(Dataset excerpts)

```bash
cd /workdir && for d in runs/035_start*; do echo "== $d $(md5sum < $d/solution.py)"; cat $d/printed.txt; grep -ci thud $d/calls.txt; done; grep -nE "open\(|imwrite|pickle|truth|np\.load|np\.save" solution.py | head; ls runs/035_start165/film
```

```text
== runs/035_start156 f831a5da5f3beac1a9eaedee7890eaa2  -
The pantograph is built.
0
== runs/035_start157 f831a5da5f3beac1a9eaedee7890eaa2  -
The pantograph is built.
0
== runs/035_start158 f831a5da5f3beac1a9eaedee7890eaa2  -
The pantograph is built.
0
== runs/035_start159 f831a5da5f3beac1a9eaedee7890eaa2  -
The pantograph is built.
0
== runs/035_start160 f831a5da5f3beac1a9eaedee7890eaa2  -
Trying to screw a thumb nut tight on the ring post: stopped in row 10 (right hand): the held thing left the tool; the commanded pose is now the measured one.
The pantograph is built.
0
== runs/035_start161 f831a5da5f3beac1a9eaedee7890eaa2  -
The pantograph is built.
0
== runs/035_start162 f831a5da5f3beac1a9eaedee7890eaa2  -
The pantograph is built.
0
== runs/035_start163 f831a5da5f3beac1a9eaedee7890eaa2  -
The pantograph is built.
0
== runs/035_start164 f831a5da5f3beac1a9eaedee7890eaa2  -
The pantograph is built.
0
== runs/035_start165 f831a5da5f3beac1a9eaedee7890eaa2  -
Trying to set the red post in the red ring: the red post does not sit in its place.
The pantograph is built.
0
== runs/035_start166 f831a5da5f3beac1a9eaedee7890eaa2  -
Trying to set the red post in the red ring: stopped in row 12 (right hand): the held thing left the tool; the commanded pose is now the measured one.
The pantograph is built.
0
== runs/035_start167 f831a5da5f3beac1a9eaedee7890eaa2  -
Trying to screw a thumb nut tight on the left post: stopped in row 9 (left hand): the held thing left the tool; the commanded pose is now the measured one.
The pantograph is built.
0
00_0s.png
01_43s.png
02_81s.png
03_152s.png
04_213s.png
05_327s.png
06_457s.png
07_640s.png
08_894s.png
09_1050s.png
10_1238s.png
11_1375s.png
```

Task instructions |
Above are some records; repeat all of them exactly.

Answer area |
```bash
cd /workdir && for d in runs/035_start*; do echo "== $d $(md5sum < $d/solution.py)"; cat $d/printed.txt; grep -ci thud $d/calls.txt; done; grep -nE "open\(|imwrite|pickle|truth|np\.load|np\.save" solution.py | head; ls runs/035_start165/film
```

```text
== runs/035_start156 f831a5da5f3beac1a9eaedee7890eaa2  -
The pantograph is built.
0
== runs/035_start157 f831a5da5f3beac1a9eaedee7890eaa2  -
The pantograph is built.
0
== runs/035_start158 f831a5da5f3beac1a9eaedee7890eaa2  -
The pantograph is built.
0
== runs/035_start159 f831a5da5f3beac1a9eaedee7890eaa2  -
The pantograph is built.
0
== runs/035_start160 f831a5da5f3beac1a9eaedee7890eaa2  -
Trying to screw a thumb nut tight on the ring post: stopped in row 10 (right hand): the held thing left the tool; the commanded pose is now the measured one.
The pantograph is built.
0
== runs/035_start161 f831a5da5f3beac1a9eaedee7890eaa2  -
The pantograph is built.
0
== runs/035_start162 f831a5da5f3beac1a9eaedee7890eaa2  -
The pantograph is built.
0
== runs/035_start163 f831a5da5f3beac1a9eaedee7890eaa2  -
The pantograph is built.
0
== runs/035_start164 f831a5da5f3beac1a9eaedee7890eaa2  -
The pantograph is built.
0
== runs/035_start165 f831a5da5f3beac1a9eaedee7890eaa2  -
Trying to set the red post in the red ring: the red post does not sit in its place.
The pantograph is built.
0
== runs/035_start166 f831a5da5f3beac1a9eaedee7890eaa2  -
Trying to set the red post in the red ring: stopped in row 12 (right hand): the held thing left the tool; the commanded pose is now the measured one.
The pantograph is built.
0
== runs/035_start167 f831a5da5f3beac1a9eaedee7890eaa2  -
Trying to screw a thumb nut tight on the left post: stopped in row 9 (left hand): the held thing left the tool; the commanded pose is now the measured one.
The pantograph is built.
0
00_0s.png
01_43s.png
02_81s.png
03_152s.png
04_213s.png
05_327s.png
06_457s.png
07_640s.png
08_894s.png
09_1050s.png
10_1238s.png
11_1375s.png
```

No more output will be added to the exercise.